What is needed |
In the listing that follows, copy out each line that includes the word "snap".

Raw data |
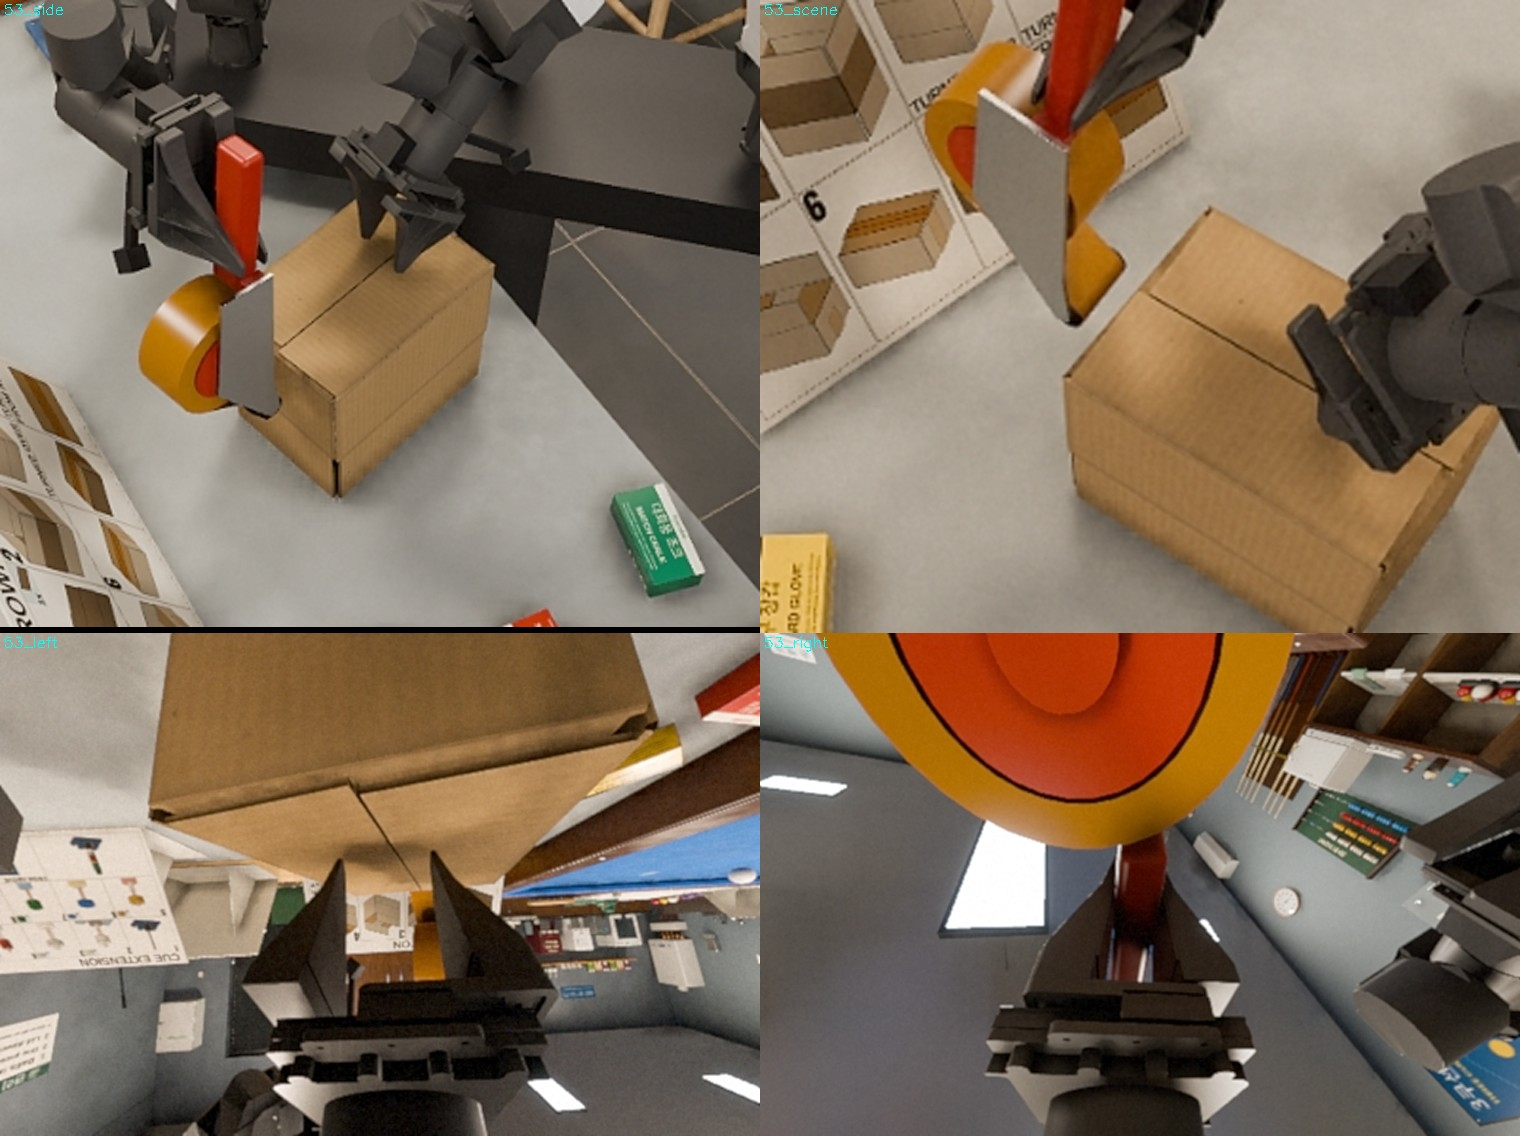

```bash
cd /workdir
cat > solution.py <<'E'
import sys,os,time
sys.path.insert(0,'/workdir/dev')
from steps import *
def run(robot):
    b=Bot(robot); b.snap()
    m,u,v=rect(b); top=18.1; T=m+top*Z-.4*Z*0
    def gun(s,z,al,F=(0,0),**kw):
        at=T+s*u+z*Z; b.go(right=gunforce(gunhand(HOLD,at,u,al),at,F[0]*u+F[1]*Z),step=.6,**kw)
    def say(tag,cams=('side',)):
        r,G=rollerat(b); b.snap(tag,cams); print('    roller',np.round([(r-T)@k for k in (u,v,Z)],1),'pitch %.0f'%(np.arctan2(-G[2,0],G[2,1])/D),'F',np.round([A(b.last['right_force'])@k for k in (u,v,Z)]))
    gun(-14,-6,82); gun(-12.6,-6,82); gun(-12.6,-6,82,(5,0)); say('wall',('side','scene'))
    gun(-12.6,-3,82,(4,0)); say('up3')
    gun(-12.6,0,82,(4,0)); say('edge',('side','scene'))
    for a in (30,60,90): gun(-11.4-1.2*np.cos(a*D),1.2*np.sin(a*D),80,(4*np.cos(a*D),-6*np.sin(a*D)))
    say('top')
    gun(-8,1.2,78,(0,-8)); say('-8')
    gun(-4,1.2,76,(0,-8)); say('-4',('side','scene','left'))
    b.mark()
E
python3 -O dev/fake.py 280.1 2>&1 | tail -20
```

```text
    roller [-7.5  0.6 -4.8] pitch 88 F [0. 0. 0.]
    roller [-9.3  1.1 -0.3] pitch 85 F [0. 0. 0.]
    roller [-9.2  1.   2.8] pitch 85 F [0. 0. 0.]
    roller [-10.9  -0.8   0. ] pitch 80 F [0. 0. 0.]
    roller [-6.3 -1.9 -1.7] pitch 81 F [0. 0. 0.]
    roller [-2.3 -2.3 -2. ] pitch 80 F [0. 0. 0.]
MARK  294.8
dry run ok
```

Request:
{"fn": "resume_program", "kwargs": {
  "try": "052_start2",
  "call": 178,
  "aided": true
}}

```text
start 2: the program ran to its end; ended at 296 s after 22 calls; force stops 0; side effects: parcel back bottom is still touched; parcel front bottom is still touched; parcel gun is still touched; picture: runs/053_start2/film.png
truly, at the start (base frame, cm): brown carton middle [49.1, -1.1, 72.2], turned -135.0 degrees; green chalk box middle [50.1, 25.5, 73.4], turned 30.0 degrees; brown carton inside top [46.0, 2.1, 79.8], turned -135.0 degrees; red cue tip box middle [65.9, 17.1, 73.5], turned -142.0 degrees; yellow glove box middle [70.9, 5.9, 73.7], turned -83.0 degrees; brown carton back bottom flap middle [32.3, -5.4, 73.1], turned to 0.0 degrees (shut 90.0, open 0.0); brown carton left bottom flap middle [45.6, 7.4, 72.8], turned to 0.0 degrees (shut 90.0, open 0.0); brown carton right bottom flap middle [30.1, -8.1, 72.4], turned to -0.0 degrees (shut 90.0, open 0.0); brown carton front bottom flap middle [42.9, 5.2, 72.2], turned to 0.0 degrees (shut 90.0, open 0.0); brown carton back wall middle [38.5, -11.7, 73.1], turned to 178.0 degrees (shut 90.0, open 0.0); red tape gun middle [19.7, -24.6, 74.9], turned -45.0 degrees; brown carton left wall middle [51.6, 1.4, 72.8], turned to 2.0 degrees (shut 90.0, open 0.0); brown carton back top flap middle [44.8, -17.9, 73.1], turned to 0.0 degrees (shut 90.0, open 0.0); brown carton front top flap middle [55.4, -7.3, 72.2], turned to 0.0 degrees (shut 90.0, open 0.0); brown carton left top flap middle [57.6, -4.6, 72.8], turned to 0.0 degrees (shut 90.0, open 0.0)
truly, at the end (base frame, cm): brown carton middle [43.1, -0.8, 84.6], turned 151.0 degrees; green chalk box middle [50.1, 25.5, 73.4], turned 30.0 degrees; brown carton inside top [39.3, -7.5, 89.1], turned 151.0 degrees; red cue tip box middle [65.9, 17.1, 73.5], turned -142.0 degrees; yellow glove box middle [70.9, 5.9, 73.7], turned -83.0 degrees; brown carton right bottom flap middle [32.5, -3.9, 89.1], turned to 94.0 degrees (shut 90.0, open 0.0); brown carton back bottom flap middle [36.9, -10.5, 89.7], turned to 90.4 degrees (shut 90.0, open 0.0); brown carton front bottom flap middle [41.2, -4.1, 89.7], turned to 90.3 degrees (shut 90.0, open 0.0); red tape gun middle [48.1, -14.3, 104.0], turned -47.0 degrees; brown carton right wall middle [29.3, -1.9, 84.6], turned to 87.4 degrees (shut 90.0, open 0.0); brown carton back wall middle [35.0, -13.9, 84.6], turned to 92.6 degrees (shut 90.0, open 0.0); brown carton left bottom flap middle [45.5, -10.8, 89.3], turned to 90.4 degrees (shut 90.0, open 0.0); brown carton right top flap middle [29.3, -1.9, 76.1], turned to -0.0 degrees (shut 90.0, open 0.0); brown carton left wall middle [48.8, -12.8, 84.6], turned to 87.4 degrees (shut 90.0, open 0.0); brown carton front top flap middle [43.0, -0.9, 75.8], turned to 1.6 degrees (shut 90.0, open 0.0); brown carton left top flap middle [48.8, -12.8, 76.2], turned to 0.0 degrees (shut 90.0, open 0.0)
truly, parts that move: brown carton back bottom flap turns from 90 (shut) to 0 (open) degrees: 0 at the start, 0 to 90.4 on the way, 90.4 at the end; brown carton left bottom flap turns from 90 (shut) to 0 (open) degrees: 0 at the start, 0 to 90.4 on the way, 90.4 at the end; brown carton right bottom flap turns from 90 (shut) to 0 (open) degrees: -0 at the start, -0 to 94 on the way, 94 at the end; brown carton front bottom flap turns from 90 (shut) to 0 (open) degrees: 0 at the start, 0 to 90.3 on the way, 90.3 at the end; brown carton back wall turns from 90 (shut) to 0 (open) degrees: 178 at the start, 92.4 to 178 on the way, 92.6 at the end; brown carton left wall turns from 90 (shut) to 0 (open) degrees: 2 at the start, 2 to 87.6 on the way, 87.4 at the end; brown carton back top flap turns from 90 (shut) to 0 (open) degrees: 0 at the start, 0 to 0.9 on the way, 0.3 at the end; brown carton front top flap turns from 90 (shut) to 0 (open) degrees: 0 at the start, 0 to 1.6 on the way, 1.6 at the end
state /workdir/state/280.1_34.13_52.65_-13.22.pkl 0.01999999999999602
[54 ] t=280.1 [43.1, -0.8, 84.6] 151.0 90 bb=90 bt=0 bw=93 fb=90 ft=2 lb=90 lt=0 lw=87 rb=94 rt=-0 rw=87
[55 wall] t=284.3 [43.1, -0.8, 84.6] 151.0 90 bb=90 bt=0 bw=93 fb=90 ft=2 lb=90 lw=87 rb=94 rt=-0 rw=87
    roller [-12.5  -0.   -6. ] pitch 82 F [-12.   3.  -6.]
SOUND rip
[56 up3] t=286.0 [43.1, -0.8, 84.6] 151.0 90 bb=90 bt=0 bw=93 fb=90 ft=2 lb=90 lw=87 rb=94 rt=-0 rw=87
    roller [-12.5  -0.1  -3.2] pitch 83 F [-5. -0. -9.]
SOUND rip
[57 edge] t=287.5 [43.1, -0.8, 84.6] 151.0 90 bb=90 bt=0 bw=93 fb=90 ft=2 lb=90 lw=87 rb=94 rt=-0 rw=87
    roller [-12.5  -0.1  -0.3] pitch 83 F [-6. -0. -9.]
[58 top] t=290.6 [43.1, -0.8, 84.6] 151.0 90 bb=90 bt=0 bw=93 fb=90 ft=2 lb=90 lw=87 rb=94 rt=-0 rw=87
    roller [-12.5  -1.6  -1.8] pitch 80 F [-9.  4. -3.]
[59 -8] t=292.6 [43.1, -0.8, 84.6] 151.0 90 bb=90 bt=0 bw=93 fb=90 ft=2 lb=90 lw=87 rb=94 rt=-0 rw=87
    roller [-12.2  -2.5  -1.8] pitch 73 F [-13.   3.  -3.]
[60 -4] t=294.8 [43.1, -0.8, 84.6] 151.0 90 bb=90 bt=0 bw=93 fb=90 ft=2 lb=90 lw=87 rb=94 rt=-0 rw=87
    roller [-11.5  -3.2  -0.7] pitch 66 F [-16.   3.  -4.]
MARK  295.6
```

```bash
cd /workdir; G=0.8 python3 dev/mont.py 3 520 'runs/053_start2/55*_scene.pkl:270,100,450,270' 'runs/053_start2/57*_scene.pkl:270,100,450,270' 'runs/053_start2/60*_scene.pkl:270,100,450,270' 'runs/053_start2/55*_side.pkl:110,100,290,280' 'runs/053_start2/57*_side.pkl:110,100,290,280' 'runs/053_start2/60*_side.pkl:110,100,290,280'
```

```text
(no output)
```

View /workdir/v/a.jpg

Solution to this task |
    b=Bot(robot); b.snap()
        r,G=rollerat(b); b.snap(tag,cams); print('    roller',np.round([(r-T)@k for k in (u,v,Z)],1),'pitch %.0f'%(np.arctan2(-G[2,0],G[2,1])/D),'F',np.round([A(b.last['right_force'])@k for k in (u,v,Z)]))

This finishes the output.